In the same context, enter the imminent 8 billion EUR maxi contract – thanks to Minister Roberta Pinotti, efficient sales representative for the supply of weapons – to supply Kuwait (ally of Saudi Arabia) with 28 Eurofighter fighter Typhoons, built by a consortium including Finmeccanica with British, German and Spanish industries. This is the largest order ever obtained by Finmeccanica whose coffers will absorb half the 8 billion. Guaranteed with 4 billion in funding by a pool of banks, including Unicredit and Intesa Sanpaolo, and the group Sace Cassa Depositi e Prestiti.
And thus accelerates the conversion of military Finmeccanica, with outstanding results for those who enrich themselves with war: in 2015 Finmeccanica share value grew by 67%. Right in the face of the “Arms Trade Treaty” ratified by parliament in 2013, which states that “no State Party shall knowingly authorize the transfer of arms if the weapons could be used for attacks against civilian targets or subjects, or for other war crimes. ” Faced with the denunciation that the weapons provided by Italy are used by Saudi and Kuwaiti air forces for the massacre of civilians in Yemen, Minister Pinotti replies: “Let us not transform the states that are our allies in the battle against Daesh into enemies. This would be a very serious mistake. ”
This would be especially a “mistake” to allow it to be known who are our “allies” Saudi and Kuwaiti: absolute monarchies, where power is concentrated in the hands of the ruler and his family circle, where parties and trade unions are banned; where immigrant workers (10 million in Saudi Arabia, about half of the labor force; 2 million to 2.9 million people in Kuwait) live in conditions of exploitation and slavery, where those who call for the most basic human rights are hanged or beheaded.

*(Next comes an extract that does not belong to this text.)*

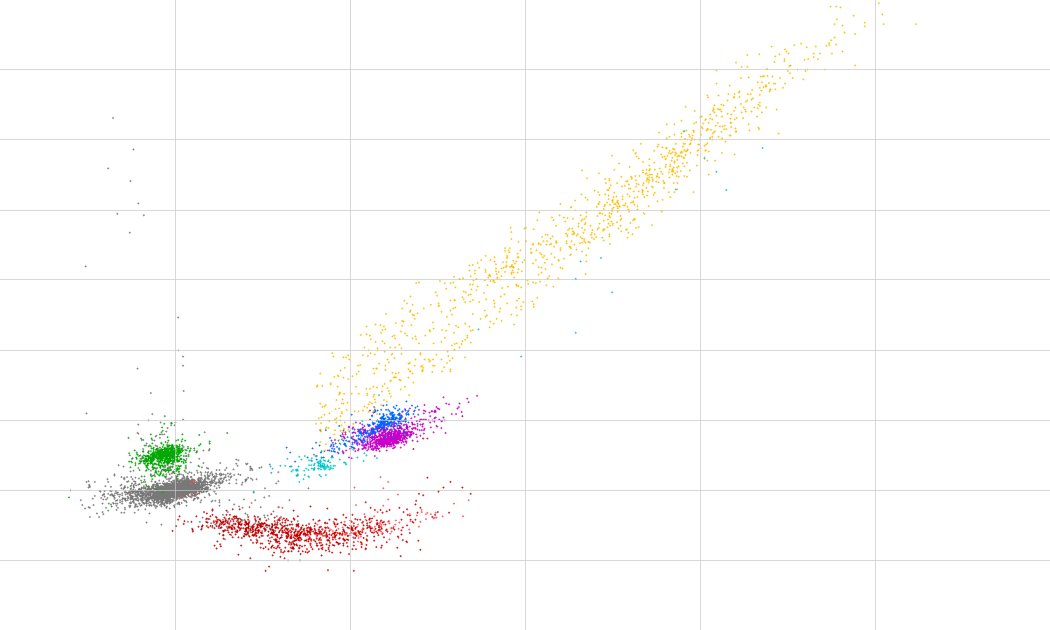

In these hands, “democratic” Italy places bombers capable of carrying nuclear bombs, knowing that Saudi Arabia already has them and that they can also be used by Kuwait.
At the “International Humanitarian Law Conference,” minister Pinotti, after stressing the importance of “respecting the norms of international law,” concluded that “Italy is a immensely credible and respected country.”